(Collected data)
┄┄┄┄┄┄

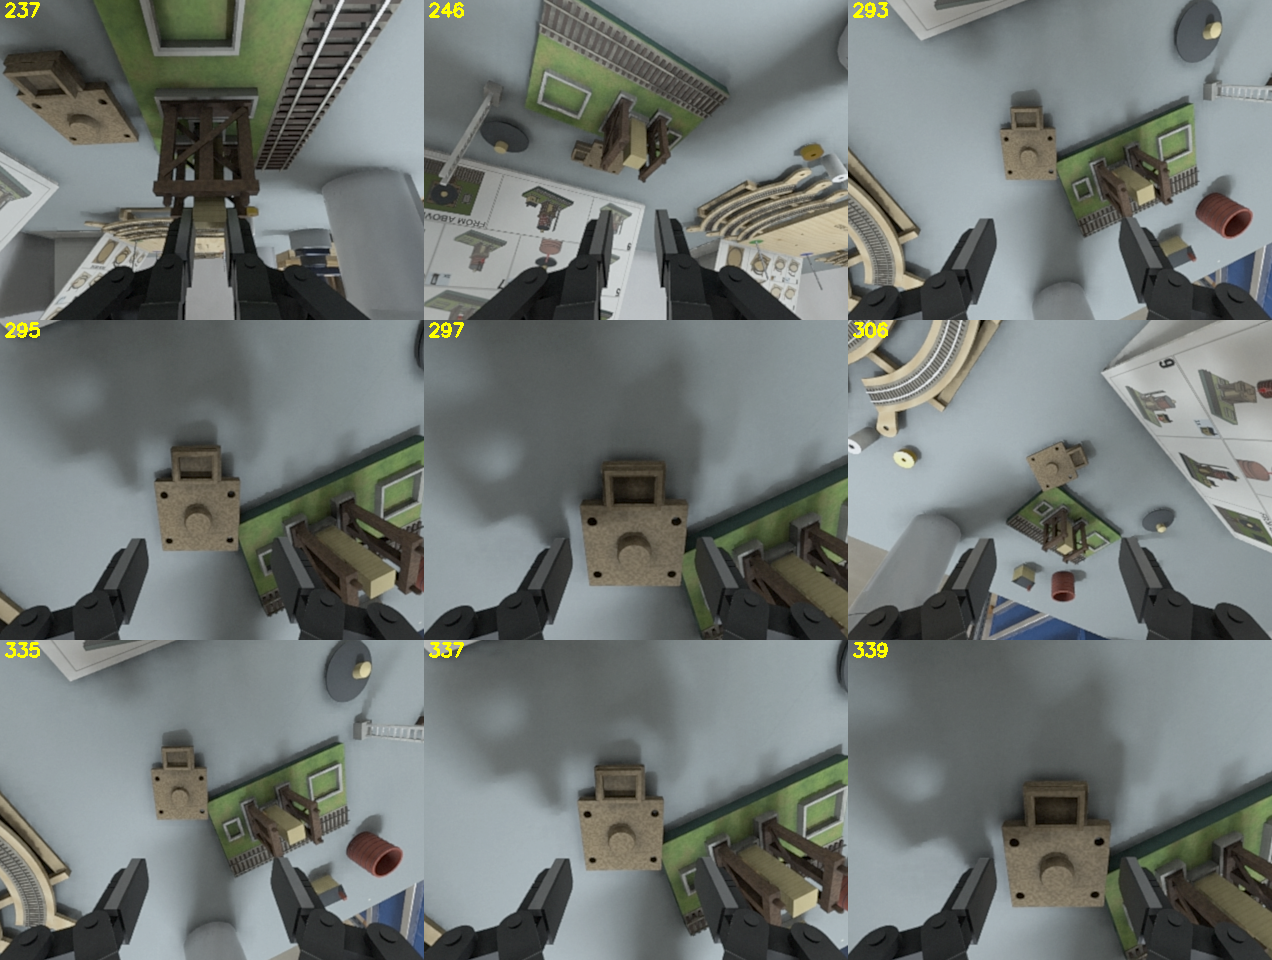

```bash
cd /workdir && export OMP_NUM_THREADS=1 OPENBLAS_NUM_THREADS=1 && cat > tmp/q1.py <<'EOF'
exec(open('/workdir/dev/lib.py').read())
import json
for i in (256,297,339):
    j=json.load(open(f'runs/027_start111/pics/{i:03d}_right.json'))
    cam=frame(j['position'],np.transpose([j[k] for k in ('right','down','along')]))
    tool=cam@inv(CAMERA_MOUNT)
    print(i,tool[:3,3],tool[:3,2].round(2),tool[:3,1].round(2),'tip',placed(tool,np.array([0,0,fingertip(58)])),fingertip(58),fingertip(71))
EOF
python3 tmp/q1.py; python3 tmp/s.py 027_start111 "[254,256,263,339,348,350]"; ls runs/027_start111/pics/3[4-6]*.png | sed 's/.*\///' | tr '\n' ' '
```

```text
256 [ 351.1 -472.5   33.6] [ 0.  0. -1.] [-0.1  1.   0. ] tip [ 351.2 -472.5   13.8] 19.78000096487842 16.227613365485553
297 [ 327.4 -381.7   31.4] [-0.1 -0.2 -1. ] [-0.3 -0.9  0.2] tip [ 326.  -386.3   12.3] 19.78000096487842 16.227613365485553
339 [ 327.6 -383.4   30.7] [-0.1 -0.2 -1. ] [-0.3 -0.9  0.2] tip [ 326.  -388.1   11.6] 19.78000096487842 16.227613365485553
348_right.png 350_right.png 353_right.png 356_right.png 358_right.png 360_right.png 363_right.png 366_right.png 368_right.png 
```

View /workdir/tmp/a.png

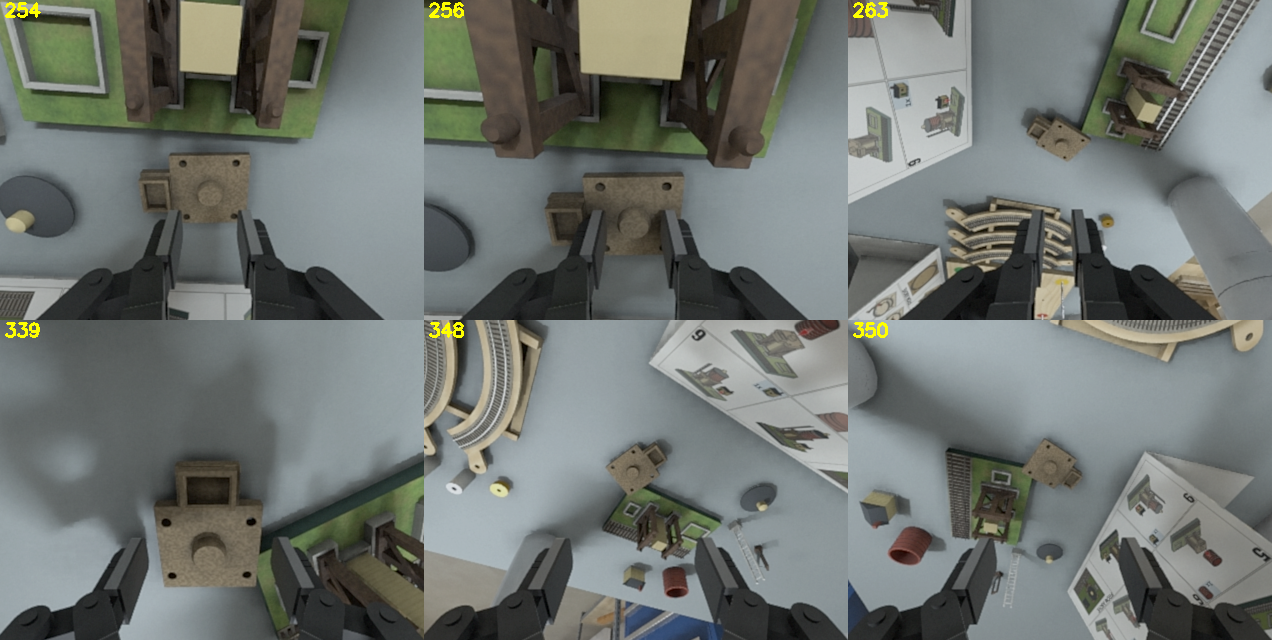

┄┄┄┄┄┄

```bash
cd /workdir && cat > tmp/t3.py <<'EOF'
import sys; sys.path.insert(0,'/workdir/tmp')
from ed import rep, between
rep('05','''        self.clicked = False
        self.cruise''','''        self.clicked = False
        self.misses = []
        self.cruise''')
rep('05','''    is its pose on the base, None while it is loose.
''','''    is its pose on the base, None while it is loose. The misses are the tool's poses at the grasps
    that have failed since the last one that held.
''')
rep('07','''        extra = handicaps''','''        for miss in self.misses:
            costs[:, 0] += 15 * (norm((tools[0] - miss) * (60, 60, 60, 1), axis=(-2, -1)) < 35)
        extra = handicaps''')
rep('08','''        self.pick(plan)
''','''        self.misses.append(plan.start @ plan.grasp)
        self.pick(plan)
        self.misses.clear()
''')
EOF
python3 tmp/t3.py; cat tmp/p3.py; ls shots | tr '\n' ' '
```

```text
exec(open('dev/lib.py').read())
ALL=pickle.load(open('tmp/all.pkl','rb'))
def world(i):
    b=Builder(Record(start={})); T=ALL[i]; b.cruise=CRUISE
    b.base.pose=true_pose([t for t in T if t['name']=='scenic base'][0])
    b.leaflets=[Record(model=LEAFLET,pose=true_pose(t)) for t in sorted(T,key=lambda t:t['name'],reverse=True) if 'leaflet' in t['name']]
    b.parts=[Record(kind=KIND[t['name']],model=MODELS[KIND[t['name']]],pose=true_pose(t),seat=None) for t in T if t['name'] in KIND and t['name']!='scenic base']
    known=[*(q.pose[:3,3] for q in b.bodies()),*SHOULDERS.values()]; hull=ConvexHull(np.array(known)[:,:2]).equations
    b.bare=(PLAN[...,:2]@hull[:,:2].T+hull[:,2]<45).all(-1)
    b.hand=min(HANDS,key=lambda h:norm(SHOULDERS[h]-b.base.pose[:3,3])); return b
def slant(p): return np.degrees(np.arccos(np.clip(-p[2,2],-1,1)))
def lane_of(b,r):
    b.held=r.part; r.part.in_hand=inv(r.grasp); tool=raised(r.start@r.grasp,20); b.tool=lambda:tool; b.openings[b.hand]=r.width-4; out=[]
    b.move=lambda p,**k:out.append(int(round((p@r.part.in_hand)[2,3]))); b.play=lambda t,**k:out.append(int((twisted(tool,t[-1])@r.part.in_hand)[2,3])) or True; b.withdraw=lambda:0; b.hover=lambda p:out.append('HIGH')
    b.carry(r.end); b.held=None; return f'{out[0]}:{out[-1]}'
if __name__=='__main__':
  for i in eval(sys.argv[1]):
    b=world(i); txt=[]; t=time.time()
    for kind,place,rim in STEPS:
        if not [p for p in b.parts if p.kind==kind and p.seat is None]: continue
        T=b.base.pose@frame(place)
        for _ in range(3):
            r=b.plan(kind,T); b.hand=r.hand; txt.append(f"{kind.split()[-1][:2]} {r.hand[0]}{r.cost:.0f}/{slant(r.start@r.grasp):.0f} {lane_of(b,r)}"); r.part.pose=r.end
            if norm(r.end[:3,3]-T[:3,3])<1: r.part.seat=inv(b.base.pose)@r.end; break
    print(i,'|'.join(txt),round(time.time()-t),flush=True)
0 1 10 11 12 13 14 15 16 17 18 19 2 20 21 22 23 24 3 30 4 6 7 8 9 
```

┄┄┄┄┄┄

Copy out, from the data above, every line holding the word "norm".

            costs[:, 0] += 15 * (norm((tools[0] - miss) * (60, 60, 60, 1), axis=(-2, -1)) < 35)
    b.hand=min(HANDS,key=lambda h:norm(SHOULDERS[h]-b.base.pose[:3,3])); return b
            if norm(r.end[:3,3]-T[:3,3])<1: r.part.seat=inv(b.base.pose)@r.end; break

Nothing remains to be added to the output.